Klugman recalled, "We spent three days rehearsing the show. We sat around a table the first day. We tore the script apart. We took out all the jokes and put in character. The only reason we leave in any jokes is for the rotten canned laughter. I hated it. I watch the shows at home, I see Oscar come in and he says, 'Hi', and there is the laughter. 'Hey', I think, 'what the hell did I do?'. I hate it; it insults the audience."[6]

During its five seasons on ABC, The Odd Couple was juggled several times around the network's programming schedule, never reaching the top 30 in the Nielsen ratings. However, ABC continually renewed the show because the ratings for the summer reruns were consistently high.

In the final episode, "Felix Remarries", Felix finally wins back his ex-wife, Gloria, and they remarry, and Oscar regains the freedom of living alone again. The final scene unfolds as the two say their goodbyes:

Felix: Your dinner's in the oven; turn it off in 20 minutes. [pause] Oscar... what can I say? Five years ago, you took me in; a broken man on the verge of... mental collapse. I leave here a cured human being. I owe it all to you. [gesturing toward apartment] It's all yours, buddy. I salute you. [empties waste basket onto floor]
Oscar: Felix, you know how I'm gonna salute you? I'm gonna clean that up.
Felix: It has not been in vain.
[They shake hands, and Felix exits stage left through front door. After door closes...]
Oscar: [swings hand through air] I'm not gonna clean that up. [exits stage right to bedroom; audience laughter]
[Felix sneaks back in stage left and looks at floor]
Felix: [disgustedly] I knew he wouldn't clean it up. [proceeds to pick up trash; audience applause] [fade out]

The 114 episodes went into syndication, and the series has been released on home video.

Differences between the series and the play/film

[edit]
  • In the TV series, Felix's last name was spelled Unger, but in the play and film, it is spelled Ungar.
  • In the stage play, Felix is a news writer for CBS (in the film, he writes the news for "television"), while in the TV series, he is a commercial photographer. (His slogan, which he is quick to promote, is "Portraits a specialty".)
  • Felix's wife is named Frances in the play and in the film, but named Gloria in the TV series.[citation needed]
  • In the play and film, Oscar has at least two children (including a son, "Brucey") who are referred to but not seen. In the series, Oscar is childless. In the play and film, Felix has a son and a younger daughter.
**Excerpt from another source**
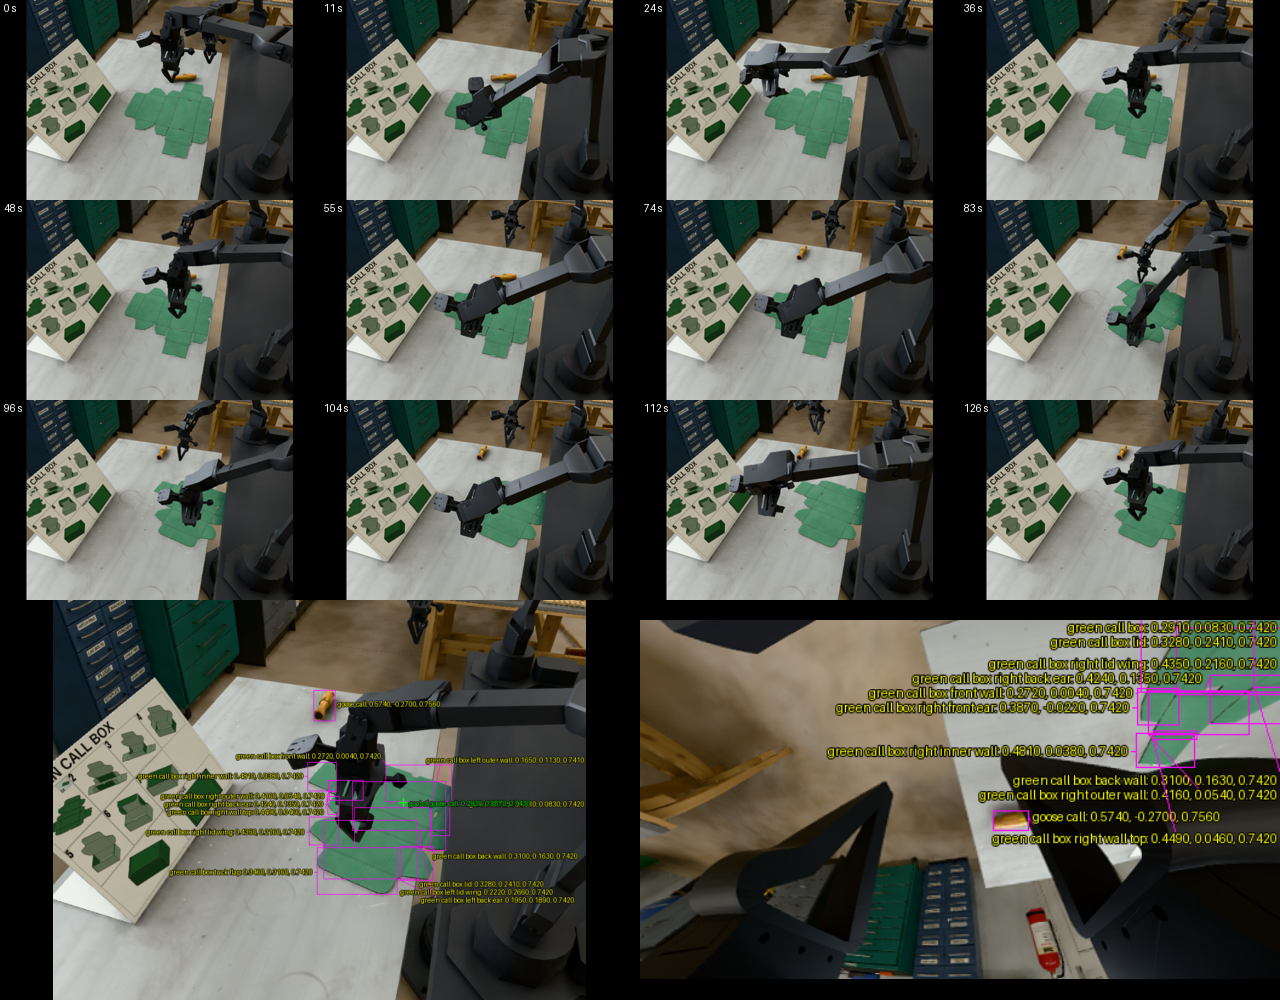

In the series, the children's birth order is reversed, and they are named Leonard and Edna, after Tony Randall's middle name and the name of his sister, respectively.
  • In the series, Felix is portrayed as being rather highbrow, with refined tastes in food, music, and the arts in general; he is baffled by much of popular culture. In the play and film, Felix is much more of a "regular guy": He ogles go-go dancers, plays poker, goes bowling and shoots pool. Although the pre-TV Felix enjoys cooking and prepares well-crafted sandwiches for his friends, he occasionally mentions preparing rather simple dinners, like meatloaf, franks and beans and cole slaw. When the dinner he has prepared for the Pigeon Sisters burns (meatloaf in the film, London broil in the play), he suggests substituting corned beef sandwiches from the local delicatessen.

Supporting characters

[edit]
When Oscar introduces Felix's ex-wife, Gloria, to his girlfriend, Nancy, and her brother, Ray, trouble erupts when Gloria starts dating Ray.

The Pigeon Sisters (Monica Evans as Cecily and Carole Shelley as Gwendolyn, reprising their roles from the Broadway stage play and the film) made four appearances during the first season. The sisters are never seen again, but are occasionally mentioned. During the latter part of the first season and half of the second, Oscar's steady girlfriend is Dr. Nancy Cunningham (portrayed by Joan Hotchkis), a physician, whose colleague, Dr. Melnitz (played by Bill Quinn), is a curmudgeonly and sardonic older doctor who treats both Felix and Oscar. Beginning in the third season, Felix also has a girlfriend, Miriam Welby (portrayed by Elinor Donahue), and they last into the fifth season, presumably breaking up before Felix and Gloria remarry in the series finale. Christopher Shea appears as Phillip Wexler, Felix and Oscar's precocious 11-year-old neighbor, in three episodes of the first season. Oscar makes frequent references to "Crazy Rhoda Zimmerman", his occasional good-time girlfriend, but she never appears onscreen.

The TV series also features their ex-wives. Janis Hansen appears as Felix's former wife, Gloria (named Frances in the play and film), and Jack Klugman's real-life wife, Brett Somers, portrays Blanche, Oscar's acerbic ex-wife (the couple separated in real life during the final season of the series). There are several episodes in which Felix feels that he has not tried hard enough to reconcile with Gloria, and takes comically drastic measures to try winning her back. In contrast, Oscar seems quite happy to be divorced from Blanche, and she from him, as the two constantly trade sarcastic barbs. The only major drawback from Oscar's point of view is the alimony that he has been ordered to pay.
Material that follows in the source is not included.